Melissa takes the high road (figuratively, I think she’s on Route 23, which last time I checked, was at sea level) and calls Teresa to try and get the kids together. Teresa acts like she doesn’t know who is calling and then tells Melissa she had a stomach flu. She also says that she is “munching on everything.” Which is it, Tre? I have been banging on Melissa all season and now you’re making me look bad. She is calling you to mend fences and you’re acting a little snotty towards her. Melissa doesn’t even have to call you anymore, she has more diamonds than Candy Spelling. Two more rings and she’ll be Liberace. I mean they’re both musicians, right? Someone from Bravo get Melissa Gorga some candelabras STAT!
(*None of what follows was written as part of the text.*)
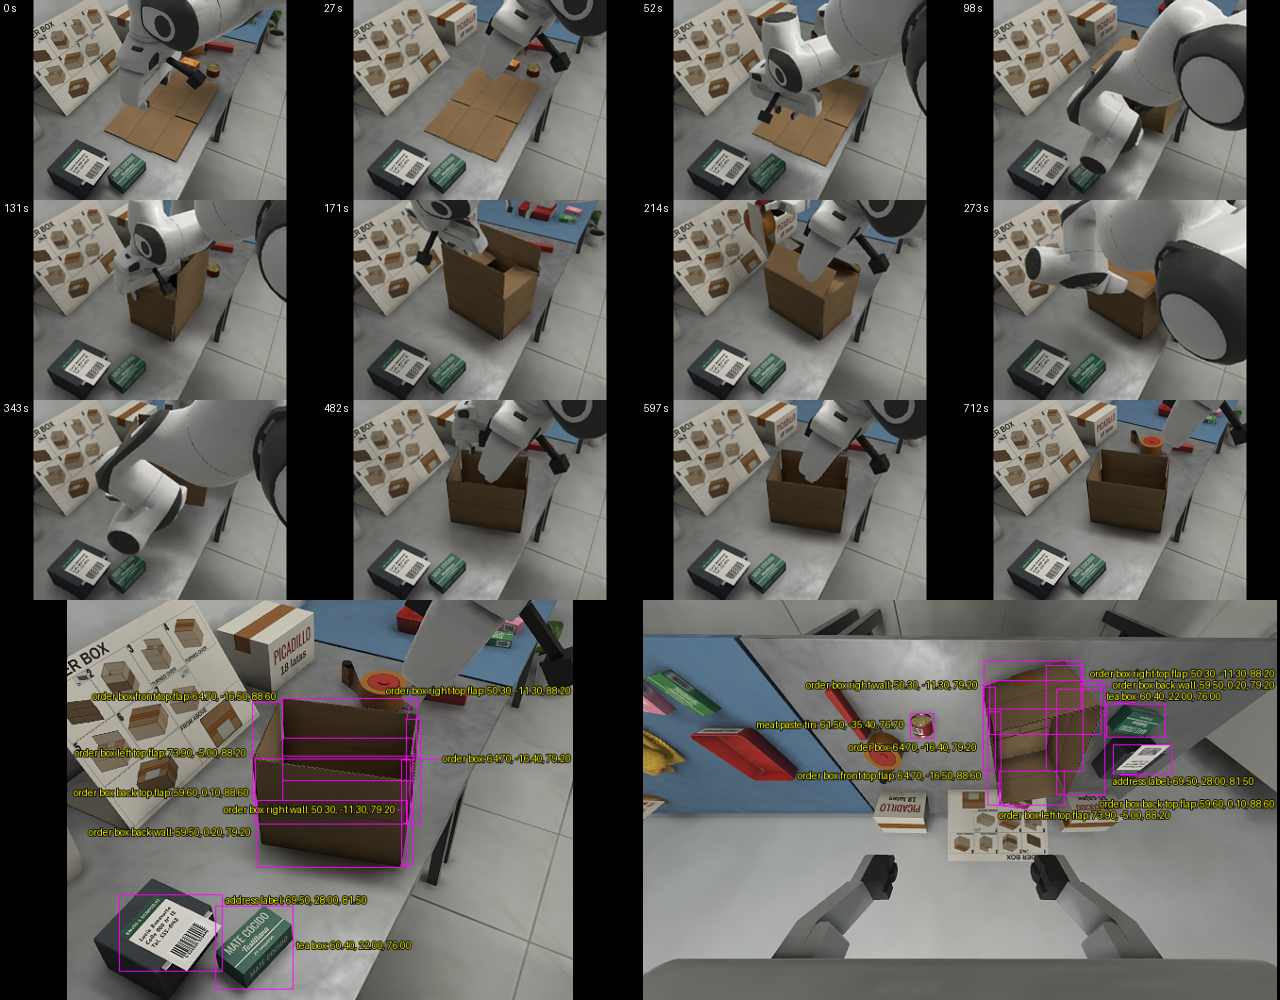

It’s obvious that Teresa is very unhappy with, well, everyone. I don’t know how Teresa could ever be unhappy. Joe Giudice can do the splits! At one point she asks how much farther Melissa and Kathy can get up each other’s asses. Probably not that much, but it really depends if Richie is going to let them use any of the weird S and M toys he brought to the Gorga’s house on Thanksgiving. If he does, I’ll guess they are working with about an extra foot and a half.
Albert Manzo is getting ready for work. He is in a bathrobe shaving with a straight razor. That is about as O.G. as you can get. Who is this guy, Sweeney Todd? Who uses a straight razor when it isn’t 1849? I hope after Albert got done shaving, he stomped out the campfire, got on his horse and lead his posse into town to see the marshal.